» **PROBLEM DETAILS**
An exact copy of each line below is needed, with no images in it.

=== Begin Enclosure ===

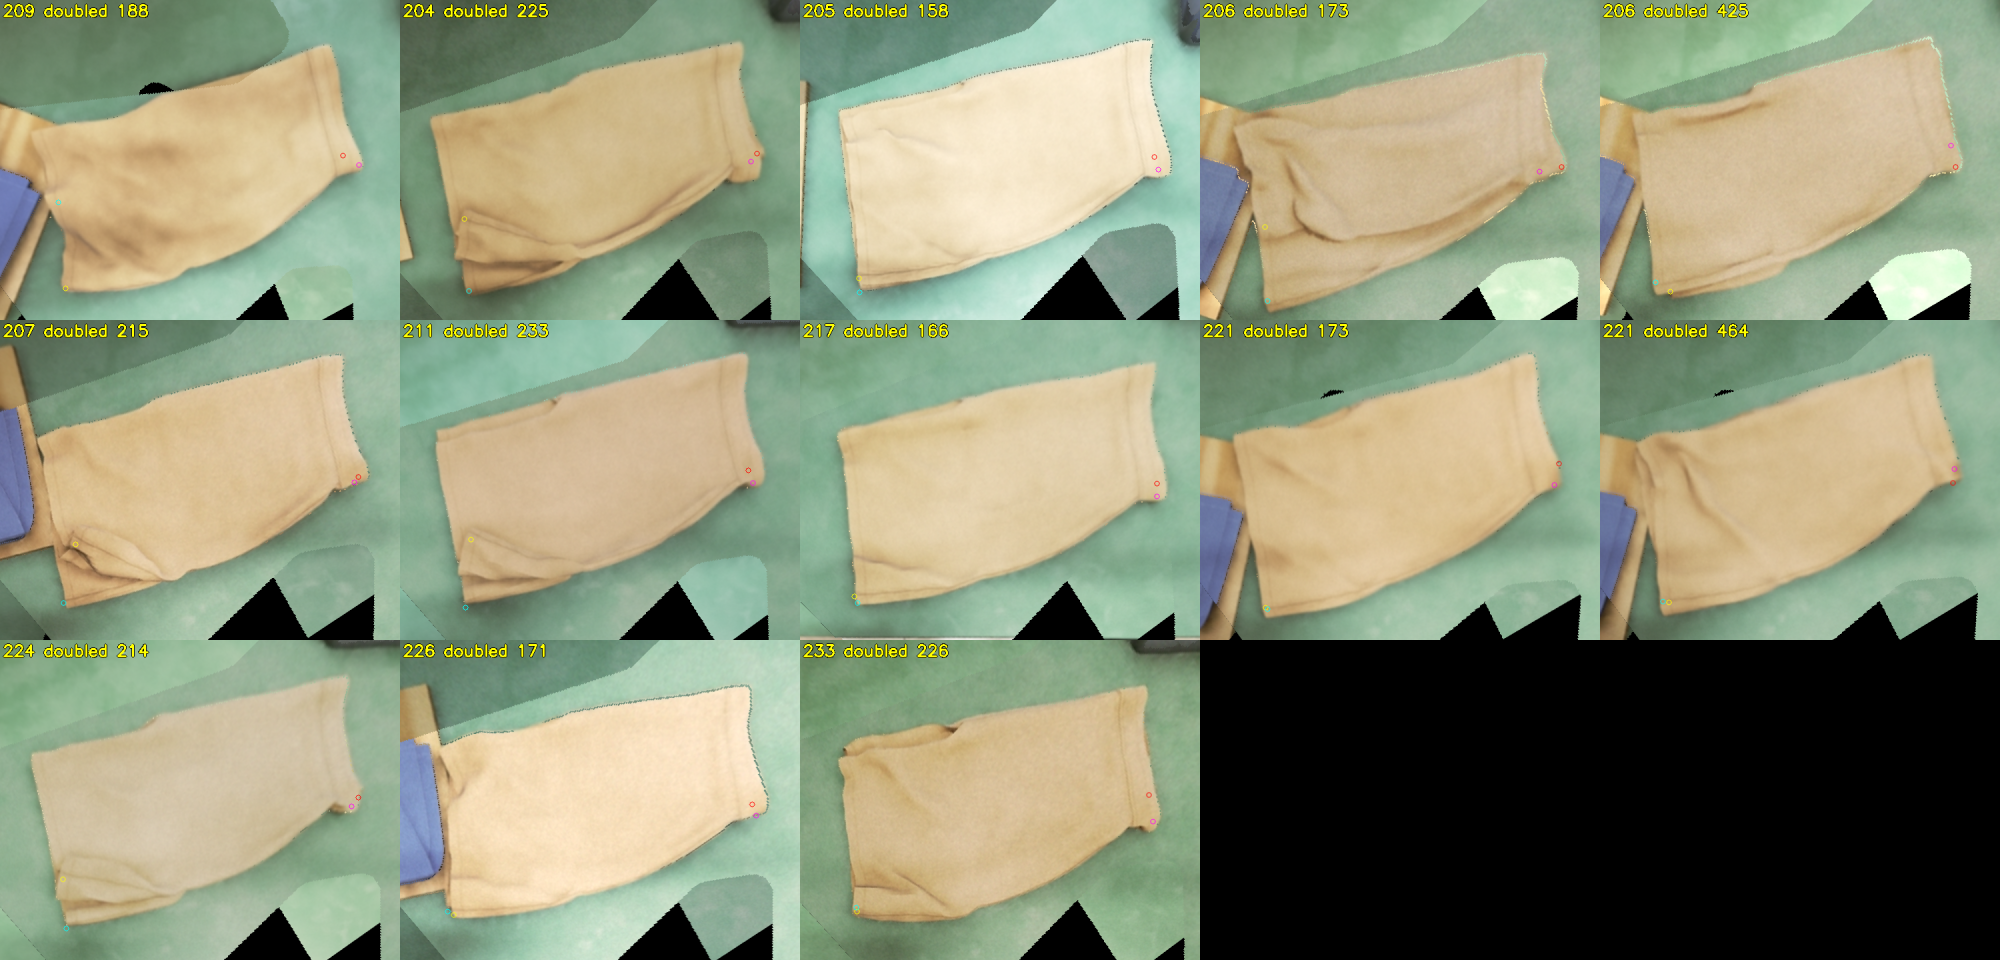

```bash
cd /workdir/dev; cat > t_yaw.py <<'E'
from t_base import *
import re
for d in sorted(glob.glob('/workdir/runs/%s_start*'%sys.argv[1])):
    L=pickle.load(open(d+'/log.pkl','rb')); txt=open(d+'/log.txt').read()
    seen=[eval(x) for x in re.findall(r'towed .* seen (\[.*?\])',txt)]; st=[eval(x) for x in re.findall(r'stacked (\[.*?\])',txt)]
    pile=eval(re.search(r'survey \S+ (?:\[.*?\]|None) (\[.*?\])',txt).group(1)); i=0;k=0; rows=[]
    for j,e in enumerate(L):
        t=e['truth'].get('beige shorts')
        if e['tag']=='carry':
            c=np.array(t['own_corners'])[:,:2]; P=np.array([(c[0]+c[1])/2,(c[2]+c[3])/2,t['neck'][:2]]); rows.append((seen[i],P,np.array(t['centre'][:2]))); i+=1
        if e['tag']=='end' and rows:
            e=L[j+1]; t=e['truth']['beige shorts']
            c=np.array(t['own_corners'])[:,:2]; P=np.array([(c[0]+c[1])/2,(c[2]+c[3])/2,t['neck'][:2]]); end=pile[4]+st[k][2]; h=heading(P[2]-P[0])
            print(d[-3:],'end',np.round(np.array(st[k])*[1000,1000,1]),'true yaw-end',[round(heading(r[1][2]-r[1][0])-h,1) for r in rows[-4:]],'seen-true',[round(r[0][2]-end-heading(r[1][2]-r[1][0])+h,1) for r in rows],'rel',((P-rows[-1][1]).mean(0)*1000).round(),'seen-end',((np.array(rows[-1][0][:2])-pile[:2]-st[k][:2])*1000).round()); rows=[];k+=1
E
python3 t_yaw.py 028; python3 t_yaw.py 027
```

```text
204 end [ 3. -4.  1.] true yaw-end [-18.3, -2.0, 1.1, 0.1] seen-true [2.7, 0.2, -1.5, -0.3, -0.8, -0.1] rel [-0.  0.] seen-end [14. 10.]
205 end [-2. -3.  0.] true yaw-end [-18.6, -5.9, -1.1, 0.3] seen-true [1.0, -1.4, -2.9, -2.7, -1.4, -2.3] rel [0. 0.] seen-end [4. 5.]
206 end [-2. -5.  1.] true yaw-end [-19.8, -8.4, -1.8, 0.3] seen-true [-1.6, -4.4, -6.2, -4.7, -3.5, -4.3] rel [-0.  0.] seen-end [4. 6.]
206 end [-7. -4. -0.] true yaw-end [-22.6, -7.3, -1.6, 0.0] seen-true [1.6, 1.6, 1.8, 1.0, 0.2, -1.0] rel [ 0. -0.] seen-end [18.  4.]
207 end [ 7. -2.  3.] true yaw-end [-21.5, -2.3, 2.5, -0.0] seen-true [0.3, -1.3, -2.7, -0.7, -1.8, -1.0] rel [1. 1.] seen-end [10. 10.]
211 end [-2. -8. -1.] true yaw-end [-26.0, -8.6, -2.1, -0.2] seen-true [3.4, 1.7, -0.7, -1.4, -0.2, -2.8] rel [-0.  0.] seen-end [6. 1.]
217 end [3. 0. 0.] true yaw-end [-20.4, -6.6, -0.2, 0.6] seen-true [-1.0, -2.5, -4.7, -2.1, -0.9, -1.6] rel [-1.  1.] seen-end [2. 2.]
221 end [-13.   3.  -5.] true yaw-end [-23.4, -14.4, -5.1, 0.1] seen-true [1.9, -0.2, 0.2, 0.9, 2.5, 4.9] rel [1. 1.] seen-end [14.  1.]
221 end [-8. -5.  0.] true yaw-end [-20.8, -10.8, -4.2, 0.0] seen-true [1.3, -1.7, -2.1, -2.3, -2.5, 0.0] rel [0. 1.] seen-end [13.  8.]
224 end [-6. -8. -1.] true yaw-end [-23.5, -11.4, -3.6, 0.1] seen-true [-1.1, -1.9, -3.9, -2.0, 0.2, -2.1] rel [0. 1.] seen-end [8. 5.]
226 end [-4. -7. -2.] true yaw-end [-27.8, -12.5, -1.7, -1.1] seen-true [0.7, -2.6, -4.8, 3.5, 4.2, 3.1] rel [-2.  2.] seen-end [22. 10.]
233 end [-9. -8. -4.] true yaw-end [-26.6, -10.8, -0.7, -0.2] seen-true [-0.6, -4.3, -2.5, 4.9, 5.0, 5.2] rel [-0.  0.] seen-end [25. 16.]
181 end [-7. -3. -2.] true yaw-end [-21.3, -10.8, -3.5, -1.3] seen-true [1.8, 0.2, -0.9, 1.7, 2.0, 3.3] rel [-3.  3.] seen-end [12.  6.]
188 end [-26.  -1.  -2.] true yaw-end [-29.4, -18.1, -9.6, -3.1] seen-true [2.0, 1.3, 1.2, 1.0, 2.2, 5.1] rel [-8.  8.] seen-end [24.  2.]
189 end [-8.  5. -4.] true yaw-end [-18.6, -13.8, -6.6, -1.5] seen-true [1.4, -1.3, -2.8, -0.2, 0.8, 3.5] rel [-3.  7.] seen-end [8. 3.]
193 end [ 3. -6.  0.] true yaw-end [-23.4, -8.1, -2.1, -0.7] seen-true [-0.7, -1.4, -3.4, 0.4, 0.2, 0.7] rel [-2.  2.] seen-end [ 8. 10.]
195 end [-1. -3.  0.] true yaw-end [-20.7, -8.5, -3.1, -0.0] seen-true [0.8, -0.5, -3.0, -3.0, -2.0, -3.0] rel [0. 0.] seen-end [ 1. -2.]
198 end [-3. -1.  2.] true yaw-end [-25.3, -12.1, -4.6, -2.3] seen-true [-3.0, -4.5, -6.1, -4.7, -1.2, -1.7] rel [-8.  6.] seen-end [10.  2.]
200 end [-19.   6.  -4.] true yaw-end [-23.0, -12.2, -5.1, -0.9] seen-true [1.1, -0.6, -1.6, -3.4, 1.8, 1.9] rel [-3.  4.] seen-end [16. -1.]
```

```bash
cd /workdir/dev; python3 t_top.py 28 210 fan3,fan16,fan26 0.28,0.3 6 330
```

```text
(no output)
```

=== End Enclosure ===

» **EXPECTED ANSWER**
```bash
cd /workdir/dev; cat > t_yaw.py <<'E'
from t_base import *
import re
for d in sorted(glob.glob('/workdir/runs/%s_start*'%sys.argv[1])):
    L=pickle.load(open(d+'/log.pkl','rb')); txt=open(d+'/log.txt').read()
    seen=[eval(x) for x in re.findall(r'towed .* seen (\[.*?\])',txt)]; st=[eval(x) for x in re.findall(r'stacked (\[.*?\])',txt)]
    pile=eval(re.search(r'survey \S+ (?:\[.*?\]|None) (\[.*?\])',txt).group(1)); i=0;k=0; rows=[]
    for j,e in enumerate(L):
        t=e['truth'].get('beige shorts')
        if e['tag']=='carry':
            c=np.array(t['own_corners'])[:,:2]; P=np.array([(c[0]+c[1])/2,(c[2]+c[3])/2,t['neck'][:2]]); rows.append((seen[i],P,np.array(t['centre'][:2]))); i+=1
        if e['tag']=='end' and rows:
            e=L[j+1]; t=e['truth']['beige shorts']
            c=np.array(t['own_corners'])[:,:2]; P=np.array([(c[0]+c[1])/2,(c[2]+c[3])/2,t['neck'][:2]]); end=pile[4]+st[k][2]; h=heading(P[2]-P[0])
            print(d[-3:],'end',np.round(np.array(st[k])*[1000,1000,1]),'true yaw-end',[round(heading(r[1][2]-r[1][0])-h,1) for r in rows[-4:]],'seen-true',[round(r[0][2]-end-heading(r[1][2]-r[1][0])+h,1) for r in rows],'rel',((P-rows[-1][1]).mean(0)*1000).round(),'seen-end',((np.array(rows[-1][0][:2])-pile[:2]-st[k][:2])*1000).round()); rows=[];k+=1
E
python3 t_yaw.py 028; python3 t_yaw.py 027
```

```text
204 end [ 3. -4.  1.] true yaw-end [-18.3, -2.0, 1.1, 0.1] seen-true [2.7, 0.2, -1.5, -0.3, -0.8, -0.1] rel [-0.  0.] seen-end [14. 10.]
205 end [-2. -3.  0.] true yaw-end [-18.6, -5.9, -1.1, 0.3] seen-true [1.0, -1.4, -2.9, -2.7, -1.4, -2.3] rel [0. 0.] seen-end [4. 5.]
206 end [-2. -5.  1.] true yaw-end [-19.8, -8.4, -1.8, 0.3] seen-true [-1.6, -4.4, -6.2, -4.7, -3.5, -4.3] rel [-0.  0.] seen-end [4. 6.]
206 end [-7. -4. -0.] true yaw-end [-22.6, -7.3, -1.6, 0.0] seen-true [1.6, 1.6, 1.8, 1.0, 0.2, -1.0] rel [ 0. -0.] seen-end [18.  4.]
207 end [ 7. -2.  3.] true yaw-end [-21.5, -2.3, 2.5, -0.0] seen-true [0.3, -1.3, -2.7, -0.7, -1.8, -1.0] rel [1. 1.] seen-end [10. 10.]
211 end [-2. -8. -1.] true yaw-end [-26.0, -8.6, -2.1, -0.2] seen-true [3.4, 1.7, -0.7, -1.4, -0.2, -2.8] rel [-0.  0.] seen-end [6. 1.]
217 end [3. 0. 0.] true yaw-end [-20.4, -6.6, -0.2, 0.6] seen-true [-1.0, -2.5, -4.7, -2.1, -0.9, -1.6] rel [-1.  1.] seen-end [2. 2.]
221 end [-13.   3.  -5.] true yaw-end [-23.4, -14.4, -5.1, 0.1] seen-true [1.9, -0.2, 0.2, 0.9, 2.5, 4.9] rel [1. 1.] seen-end [14.  1.]
221 end [-8. -5.  0.] true yaw-end [-20.8, -10.8, -4.2, 0.0] seen-true [1.3, -1.7, -2.1, -2.3, -2.5, 0.0] rel [0. 1.] seen-end [13.  8.]
224 end [-6. -8. -1.] true yaw-end [-23.5, -11.4, -3.6, 0.1] seen-true [-1.1, -1.9, -3.9, -2.0, 0.2, -2.1] rel [0. 1.] seen-end [8. 5.]
226 end [-4. -7. -2.] true yaw-end [-27.8, -12.5, -1.7, -1.1] seen-true [0.7, -2.6, -4.8, 3.5, 4.2, 3.1] rel [-2.  2.] seen-end [22. 10.]
233 end [-9. -8. -4.] true yaw-end [-26.6, -10.8, -0.7, -0.2] seen-true [-0.6, -4.3, -2.5, 4.9, 5.0, 5.2] rel [-0.  0.] seen-end [25. 16.]
181 end [-7. -3. -2.] true yaw-end [-21.3, -10.8, -3.5, -1.3] seen-true [1.8, 0.2, -0.9, 1.7, 2.0, 3.3] rel [-3.  3.] seen-end [12.  6.]
188 end [-26.  -1.  -2.] true yaw-end [-29.4, -18.1, -9.6, -3.1] seen-true [2.0, 1.3, 1.2, 1.0, 2.2, 5.1] rel [-8.  8.] seen-end [24.  2.]
189 end [-8.  5. -4.] true yaw-end [-18.6, -13.8, -6.6, -1.5] seen-true [1.4, -1.3, -2.8, -0.2, 0.8, 3.5] rel [-3.  7.] seen-end [8. 3.]
193 end [ 3. -6.  0.] true yaw-end [-23.4, -8.1, -2.1, -0.7] seen-true [-0.7, -1.4, -3.4, 0.4, 0.2, 0.7] rel [-2.  2.] seen-end [ 8. 10.]
195 end [-1. -3.  0.] true yaw-end [-20.7, -8.5, -3.1, -0.0] seen-true [0.8, -0.5, -3.0, -3.0, -2.0, -3.0] rel [0. 0.] seen-end [ 1. -2.]
198 end [-3. -1.  2.] true yaw-end [-25.3, -12.1, -4.6, -2.3] seen-true [-3.0, -4.5, -6.1, -4.7, -1.2, -1.7] rel [-8.  6.] seen-end [10.  2.]
200 end [-19.   6.  -4.] true yaw-end [-23.0, -12.2, -5.1, -0.9] seen-true [1.1, -0.6, -1.6, -3.4, 1.8, 1.9] rel [-3.  4.] seen-end [16. -1.]
```

```bash
cd /workdir/dev; python3 t_top.py 28 210 fan3,fan16,fan26 0.28,0.3 6 330
```

```text
(no output)
```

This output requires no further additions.